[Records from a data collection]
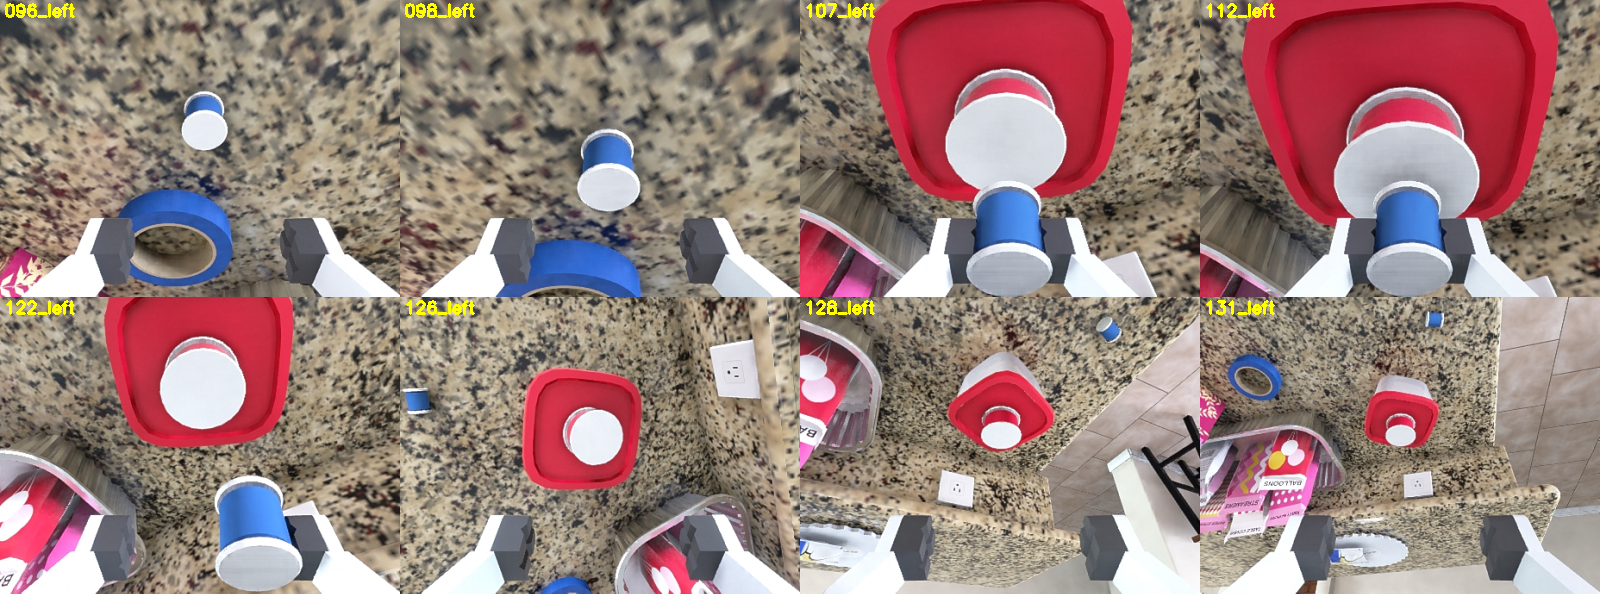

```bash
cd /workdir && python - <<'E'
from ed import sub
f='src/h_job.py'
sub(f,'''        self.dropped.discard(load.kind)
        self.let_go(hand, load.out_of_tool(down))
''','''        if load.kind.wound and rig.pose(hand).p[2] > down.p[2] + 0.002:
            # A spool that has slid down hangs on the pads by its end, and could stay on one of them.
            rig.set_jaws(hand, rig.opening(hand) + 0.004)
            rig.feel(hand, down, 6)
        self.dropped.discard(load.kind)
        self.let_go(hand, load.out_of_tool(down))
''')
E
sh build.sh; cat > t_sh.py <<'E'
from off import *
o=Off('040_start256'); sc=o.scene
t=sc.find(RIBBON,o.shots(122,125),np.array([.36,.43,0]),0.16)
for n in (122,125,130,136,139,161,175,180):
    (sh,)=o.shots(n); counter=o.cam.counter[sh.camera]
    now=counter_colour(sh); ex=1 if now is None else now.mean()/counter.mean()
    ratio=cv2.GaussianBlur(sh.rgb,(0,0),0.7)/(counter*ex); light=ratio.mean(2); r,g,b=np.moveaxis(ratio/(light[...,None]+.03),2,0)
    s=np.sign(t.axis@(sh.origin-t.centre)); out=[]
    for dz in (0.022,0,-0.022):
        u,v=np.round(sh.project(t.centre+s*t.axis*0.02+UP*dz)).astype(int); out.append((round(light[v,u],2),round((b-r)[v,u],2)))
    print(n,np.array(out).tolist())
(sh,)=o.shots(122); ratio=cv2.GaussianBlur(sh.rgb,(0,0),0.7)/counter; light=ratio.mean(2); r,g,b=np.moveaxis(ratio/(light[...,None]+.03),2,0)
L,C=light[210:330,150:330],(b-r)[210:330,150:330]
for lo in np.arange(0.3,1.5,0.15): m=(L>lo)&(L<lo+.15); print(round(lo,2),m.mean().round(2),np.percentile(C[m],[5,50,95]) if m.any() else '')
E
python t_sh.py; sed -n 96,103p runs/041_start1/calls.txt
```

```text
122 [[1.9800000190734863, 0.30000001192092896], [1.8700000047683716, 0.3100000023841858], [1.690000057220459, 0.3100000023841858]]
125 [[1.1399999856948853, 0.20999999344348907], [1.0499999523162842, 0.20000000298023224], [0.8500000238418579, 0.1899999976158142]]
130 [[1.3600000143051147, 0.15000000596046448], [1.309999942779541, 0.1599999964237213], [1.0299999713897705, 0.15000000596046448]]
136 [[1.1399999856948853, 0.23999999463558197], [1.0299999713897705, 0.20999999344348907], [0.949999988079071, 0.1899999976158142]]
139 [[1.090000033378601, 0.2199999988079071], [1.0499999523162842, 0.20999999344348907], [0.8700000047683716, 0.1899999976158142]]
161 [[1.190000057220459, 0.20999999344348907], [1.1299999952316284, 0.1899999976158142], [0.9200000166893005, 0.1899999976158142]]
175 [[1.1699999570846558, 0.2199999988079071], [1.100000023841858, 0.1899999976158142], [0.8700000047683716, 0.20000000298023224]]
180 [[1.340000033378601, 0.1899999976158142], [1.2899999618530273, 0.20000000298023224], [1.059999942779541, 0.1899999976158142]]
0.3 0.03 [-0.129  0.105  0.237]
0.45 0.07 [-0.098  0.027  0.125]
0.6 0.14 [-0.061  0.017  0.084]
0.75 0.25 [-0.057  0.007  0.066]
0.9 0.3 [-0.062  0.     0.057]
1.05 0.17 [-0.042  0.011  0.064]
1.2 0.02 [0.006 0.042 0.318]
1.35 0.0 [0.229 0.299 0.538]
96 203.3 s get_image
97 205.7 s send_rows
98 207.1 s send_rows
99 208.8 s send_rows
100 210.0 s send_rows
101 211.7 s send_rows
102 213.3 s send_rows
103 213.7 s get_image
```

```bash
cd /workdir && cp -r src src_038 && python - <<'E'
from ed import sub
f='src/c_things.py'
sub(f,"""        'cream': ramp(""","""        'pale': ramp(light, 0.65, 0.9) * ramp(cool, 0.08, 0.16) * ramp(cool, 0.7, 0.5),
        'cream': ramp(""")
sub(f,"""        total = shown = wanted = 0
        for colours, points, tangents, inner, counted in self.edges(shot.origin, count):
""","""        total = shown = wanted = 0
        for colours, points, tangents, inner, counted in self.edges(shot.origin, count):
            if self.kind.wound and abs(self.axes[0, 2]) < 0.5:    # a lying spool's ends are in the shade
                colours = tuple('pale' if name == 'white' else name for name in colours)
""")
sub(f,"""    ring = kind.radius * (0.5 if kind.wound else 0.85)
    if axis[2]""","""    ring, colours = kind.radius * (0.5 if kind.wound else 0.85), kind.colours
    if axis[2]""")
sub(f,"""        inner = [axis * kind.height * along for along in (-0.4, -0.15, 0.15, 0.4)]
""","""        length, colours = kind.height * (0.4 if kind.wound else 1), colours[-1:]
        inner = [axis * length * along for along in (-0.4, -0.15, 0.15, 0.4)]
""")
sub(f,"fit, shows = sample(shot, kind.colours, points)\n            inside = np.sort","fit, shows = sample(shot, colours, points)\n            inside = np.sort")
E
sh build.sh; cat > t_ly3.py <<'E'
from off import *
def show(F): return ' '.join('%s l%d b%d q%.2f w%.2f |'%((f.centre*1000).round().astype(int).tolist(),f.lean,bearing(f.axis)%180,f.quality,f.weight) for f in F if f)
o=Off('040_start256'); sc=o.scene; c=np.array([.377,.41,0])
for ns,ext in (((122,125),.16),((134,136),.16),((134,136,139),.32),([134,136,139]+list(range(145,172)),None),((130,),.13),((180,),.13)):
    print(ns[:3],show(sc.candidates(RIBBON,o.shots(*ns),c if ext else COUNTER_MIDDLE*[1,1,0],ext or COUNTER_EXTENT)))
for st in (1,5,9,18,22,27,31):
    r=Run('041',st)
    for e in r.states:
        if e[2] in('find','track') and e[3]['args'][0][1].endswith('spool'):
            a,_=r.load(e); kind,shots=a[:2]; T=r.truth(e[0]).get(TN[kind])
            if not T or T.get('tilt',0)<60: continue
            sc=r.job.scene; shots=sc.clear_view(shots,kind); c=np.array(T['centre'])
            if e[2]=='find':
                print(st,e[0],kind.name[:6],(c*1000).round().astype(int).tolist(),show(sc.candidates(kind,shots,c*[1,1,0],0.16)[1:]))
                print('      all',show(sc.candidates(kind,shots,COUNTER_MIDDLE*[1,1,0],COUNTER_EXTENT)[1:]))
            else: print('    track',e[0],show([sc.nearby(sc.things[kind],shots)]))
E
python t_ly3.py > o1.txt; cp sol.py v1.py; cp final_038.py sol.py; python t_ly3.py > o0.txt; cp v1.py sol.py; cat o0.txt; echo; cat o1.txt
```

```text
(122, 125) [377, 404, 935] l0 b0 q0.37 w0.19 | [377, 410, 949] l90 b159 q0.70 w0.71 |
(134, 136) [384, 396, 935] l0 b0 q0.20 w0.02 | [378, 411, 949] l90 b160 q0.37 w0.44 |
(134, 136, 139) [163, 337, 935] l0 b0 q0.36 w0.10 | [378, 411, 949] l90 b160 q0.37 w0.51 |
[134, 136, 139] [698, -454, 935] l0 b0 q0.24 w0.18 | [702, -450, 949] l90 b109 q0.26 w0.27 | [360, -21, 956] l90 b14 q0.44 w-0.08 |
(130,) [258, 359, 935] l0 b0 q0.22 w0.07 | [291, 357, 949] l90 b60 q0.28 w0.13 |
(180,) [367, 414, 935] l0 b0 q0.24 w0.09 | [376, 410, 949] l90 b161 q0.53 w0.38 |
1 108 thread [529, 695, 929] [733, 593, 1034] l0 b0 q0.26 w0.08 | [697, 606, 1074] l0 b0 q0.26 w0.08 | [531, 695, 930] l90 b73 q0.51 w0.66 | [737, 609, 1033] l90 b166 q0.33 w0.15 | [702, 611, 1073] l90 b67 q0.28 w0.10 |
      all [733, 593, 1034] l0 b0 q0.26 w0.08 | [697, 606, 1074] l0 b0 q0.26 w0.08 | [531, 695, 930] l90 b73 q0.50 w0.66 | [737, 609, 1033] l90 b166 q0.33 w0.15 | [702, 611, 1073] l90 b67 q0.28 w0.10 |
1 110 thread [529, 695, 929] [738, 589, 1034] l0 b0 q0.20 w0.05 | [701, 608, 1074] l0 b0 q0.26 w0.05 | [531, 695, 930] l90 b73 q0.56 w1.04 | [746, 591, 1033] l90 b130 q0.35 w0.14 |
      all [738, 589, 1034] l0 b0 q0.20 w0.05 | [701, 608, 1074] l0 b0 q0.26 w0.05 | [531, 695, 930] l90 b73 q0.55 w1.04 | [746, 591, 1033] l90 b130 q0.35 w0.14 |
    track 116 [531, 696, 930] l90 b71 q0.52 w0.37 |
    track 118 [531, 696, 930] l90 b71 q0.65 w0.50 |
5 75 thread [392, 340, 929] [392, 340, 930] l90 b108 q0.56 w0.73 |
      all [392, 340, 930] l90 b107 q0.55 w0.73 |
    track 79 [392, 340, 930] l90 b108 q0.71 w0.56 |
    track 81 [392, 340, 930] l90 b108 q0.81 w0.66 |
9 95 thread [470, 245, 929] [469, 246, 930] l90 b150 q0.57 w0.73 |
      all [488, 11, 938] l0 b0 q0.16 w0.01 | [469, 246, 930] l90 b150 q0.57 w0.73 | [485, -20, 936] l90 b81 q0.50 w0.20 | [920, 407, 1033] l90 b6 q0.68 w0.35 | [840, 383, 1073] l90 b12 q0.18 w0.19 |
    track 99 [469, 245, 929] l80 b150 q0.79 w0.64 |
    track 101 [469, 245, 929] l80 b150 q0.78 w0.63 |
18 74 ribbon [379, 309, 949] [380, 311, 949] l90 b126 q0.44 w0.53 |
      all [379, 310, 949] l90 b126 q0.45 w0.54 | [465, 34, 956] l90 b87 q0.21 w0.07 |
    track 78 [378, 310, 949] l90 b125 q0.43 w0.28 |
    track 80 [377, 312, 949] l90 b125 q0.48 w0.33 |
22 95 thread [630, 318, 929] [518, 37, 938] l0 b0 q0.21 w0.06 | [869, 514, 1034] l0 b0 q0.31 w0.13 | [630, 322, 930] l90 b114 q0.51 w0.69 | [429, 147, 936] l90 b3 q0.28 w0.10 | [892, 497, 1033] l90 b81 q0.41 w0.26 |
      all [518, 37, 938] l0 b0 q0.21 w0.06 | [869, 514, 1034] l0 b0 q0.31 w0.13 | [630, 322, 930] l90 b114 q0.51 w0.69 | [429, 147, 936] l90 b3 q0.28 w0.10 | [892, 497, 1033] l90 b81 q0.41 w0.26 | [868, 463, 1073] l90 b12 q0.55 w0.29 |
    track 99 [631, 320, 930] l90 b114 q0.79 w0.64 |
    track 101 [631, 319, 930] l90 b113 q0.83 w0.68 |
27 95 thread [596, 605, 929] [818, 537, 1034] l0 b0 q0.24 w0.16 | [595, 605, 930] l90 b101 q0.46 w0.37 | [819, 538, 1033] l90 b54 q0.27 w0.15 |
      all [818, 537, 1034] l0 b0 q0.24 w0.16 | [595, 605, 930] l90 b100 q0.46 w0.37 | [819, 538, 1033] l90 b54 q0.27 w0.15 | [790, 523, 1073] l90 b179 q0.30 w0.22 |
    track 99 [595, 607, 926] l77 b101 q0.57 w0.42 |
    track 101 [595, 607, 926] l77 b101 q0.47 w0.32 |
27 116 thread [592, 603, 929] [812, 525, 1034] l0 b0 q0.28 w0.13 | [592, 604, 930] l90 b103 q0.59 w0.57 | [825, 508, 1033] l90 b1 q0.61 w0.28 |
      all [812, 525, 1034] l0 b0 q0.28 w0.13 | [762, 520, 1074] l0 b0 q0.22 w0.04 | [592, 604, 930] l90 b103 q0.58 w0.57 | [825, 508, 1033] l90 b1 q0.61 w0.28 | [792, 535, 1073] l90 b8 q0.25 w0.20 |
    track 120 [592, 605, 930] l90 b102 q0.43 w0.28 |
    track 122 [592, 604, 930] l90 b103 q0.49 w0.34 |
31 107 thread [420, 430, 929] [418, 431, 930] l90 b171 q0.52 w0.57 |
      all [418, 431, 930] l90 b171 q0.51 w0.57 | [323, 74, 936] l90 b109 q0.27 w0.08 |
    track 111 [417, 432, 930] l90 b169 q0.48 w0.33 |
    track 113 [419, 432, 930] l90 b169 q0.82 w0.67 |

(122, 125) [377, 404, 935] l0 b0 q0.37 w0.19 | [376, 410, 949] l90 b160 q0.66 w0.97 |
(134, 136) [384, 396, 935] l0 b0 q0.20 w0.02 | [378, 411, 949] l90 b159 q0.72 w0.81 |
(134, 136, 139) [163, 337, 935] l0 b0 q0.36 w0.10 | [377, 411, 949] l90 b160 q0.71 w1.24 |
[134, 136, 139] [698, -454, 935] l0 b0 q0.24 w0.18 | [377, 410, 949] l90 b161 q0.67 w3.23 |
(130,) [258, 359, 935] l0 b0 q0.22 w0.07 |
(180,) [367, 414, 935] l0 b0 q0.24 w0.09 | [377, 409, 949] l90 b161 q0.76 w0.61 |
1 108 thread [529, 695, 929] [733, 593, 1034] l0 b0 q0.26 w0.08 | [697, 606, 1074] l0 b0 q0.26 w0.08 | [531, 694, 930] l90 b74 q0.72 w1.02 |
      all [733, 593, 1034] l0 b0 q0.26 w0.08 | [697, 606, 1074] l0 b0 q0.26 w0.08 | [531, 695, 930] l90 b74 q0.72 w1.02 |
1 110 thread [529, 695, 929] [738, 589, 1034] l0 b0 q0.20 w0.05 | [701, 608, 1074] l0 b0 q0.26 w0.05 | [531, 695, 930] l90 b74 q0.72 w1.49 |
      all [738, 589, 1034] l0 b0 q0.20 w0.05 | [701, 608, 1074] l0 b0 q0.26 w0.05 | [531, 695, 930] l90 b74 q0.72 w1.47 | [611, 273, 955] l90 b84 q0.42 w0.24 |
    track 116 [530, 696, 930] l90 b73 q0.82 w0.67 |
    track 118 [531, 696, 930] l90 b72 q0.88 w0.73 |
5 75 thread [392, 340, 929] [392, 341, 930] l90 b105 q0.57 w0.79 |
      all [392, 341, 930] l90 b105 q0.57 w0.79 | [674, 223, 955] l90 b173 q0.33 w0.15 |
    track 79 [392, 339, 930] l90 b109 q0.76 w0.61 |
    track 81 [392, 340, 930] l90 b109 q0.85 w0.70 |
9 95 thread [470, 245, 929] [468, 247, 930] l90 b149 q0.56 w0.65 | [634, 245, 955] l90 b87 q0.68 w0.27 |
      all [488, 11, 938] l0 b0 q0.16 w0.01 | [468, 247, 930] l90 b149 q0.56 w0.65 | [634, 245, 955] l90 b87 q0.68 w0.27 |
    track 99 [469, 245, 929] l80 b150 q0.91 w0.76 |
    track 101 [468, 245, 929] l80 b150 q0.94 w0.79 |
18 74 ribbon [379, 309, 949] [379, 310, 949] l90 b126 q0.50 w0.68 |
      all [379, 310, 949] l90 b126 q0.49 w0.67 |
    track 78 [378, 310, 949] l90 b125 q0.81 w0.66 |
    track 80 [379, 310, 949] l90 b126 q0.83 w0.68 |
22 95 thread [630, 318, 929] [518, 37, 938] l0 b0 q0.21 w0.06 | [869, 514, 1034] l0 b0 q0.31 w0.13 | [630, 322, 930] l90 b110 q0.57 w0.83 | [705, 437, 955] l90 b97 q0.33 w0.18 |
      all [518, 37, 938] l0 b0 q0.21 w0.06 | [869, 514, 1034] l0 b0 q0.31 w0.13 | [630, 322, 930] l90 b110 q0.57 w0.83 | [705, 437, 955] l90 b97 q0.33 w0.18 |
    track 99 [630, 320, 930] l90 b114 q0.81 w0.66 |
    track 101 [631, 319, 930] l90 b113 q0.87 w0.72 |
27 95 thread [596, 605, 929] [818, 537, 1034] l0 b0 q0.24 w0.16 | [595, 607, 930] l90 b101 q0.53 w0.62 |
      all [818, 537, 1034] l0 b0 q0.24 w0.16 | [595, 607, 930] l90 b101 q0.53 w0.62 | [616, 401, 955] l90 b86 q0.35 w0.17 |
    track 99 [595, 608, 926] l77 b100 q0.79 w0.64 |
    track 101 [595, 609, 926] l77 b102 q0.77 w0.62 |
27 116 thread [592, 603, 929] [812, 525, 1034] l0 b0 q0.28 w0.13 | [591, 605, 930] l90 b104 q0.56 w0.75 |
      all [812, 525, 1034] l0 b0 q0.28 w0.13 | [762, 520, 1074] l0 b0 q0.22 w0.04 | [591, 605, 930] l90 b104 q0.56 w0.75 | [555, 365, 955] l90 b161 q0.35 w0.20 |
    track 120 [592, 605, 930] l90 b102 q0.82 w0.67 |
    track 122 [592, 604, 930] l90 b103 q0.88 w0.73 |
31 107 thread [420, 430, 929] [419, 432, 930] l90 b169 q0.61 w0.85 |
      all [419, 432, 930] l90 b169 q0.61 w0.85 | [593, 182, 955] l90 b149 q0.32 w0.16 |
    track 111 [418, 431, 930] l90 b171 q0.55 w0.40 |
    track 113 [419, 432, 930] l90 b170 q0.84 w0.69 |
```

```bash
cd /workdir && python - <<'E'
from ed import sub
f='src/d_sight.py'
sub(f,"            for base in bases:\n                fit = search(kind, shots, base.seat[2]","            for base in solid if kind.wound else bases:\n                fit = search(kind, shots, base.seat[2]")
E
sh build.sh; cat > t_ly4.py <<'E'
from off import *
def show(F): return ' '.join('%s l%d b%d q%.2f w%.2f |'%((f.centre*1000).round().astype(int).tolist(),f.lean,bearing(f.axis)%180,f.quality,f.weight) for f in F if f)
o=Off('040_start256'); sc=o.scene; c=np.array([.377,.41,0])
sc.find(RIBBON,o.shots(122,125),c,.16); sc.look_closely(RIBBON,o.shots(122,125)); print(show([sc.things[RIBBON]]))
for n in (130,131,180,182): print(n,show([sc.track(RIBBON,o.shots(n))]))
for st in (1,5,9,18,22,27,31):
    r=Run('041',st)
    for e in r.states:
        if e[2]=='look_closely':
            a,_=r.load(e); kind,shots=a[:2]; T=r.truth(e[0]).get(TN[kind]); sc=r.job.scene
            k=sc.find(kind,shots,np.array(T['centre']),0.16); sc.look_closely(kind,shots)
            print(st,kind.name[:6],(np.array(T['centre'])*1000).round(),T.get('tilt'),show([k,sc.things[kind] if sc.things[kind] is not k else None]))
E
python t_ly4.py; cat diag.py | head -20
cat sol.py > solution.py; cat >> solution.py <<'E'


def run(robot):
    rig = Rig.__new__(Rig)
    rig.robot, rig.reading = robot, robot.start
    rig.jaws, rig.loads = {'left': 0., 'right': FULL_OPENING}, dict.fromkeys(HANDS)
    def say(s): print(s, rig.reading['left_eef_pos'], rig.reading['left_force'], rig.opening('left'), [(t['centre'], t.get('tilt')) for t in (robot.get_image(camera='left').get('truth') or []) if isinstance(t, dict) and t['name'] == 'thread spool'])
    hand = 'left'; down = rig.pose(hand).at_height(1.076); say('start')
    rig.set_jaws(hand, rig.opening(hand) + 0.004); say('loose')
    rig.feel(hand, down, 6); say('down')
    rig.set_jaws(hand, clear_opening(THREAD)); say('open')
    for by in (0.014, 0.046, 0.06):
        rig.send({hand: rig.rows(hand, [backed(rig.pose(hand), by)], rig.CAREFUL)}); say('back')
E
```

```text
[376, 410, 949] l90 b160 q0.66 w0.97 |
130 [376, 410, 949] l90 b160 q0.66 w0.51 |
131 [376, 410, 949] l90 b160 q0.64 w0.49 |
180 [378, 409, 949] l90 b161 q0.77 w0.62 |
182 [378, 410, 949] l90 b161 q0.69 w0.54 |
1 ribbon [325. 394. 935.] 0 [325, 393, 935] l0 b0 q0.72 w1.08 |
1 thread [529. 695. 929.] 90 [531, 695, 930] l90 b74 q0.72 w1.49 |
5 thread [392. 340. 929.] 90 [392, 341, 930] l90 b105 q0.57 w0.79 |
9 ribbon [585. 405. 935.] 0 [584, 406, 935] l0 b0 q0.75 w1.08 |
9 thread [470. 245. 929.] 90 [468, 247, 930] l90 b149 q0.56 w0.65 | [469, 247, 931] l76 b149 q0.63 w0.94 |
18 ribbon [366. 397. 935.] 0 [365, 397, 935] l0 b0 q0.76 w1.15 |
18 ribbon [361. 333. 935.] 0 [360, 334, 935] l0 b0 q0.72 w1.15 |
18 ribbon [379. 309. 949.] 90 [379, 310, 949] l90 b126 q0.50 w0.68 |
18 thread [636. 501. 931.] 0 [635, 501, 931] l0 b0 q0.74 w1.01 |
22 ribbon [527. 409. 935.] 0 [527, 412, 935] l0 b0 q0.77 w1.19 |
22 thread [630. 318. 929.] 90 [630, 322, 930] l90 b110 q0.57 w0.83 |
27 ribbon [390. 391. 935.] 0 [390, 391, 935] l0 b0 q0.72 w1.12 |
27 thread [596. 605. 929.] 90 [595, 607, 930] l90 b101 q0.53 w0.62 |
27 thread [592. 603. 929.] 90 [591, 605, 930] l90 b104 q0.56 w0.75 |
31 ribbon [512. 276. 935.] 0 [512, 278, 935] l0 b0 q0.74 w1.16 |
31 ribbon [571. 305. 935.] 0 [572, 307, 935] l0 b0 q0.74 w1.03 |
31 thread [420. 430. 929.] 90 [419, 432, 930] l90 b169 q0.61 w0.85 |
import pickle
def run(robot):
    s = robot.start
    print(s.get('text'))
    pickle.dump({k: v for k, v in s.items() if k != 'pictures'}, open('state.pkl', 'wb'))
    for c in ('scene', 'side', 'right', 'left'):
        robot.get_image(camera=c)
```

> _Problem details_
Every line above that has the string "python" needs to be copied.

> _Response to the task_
cd /workdir && python - <<'E'
python t_sh.py; sed -n 96,103p runs/041_start1/calls.txt
cd /workdir && cp -r src src_038 && python - <<'E'
python t_ly3.py > o1.txt; cp sol.py v1.py; cp final_038.py sol.py; python t_ly3.py > o0.txt; cp v1.py sol.py; cat o0.txt; echo; cat o1.txt
cd /workdir && python - <<'E'
python t_ly4.py; cat diag.py | head -20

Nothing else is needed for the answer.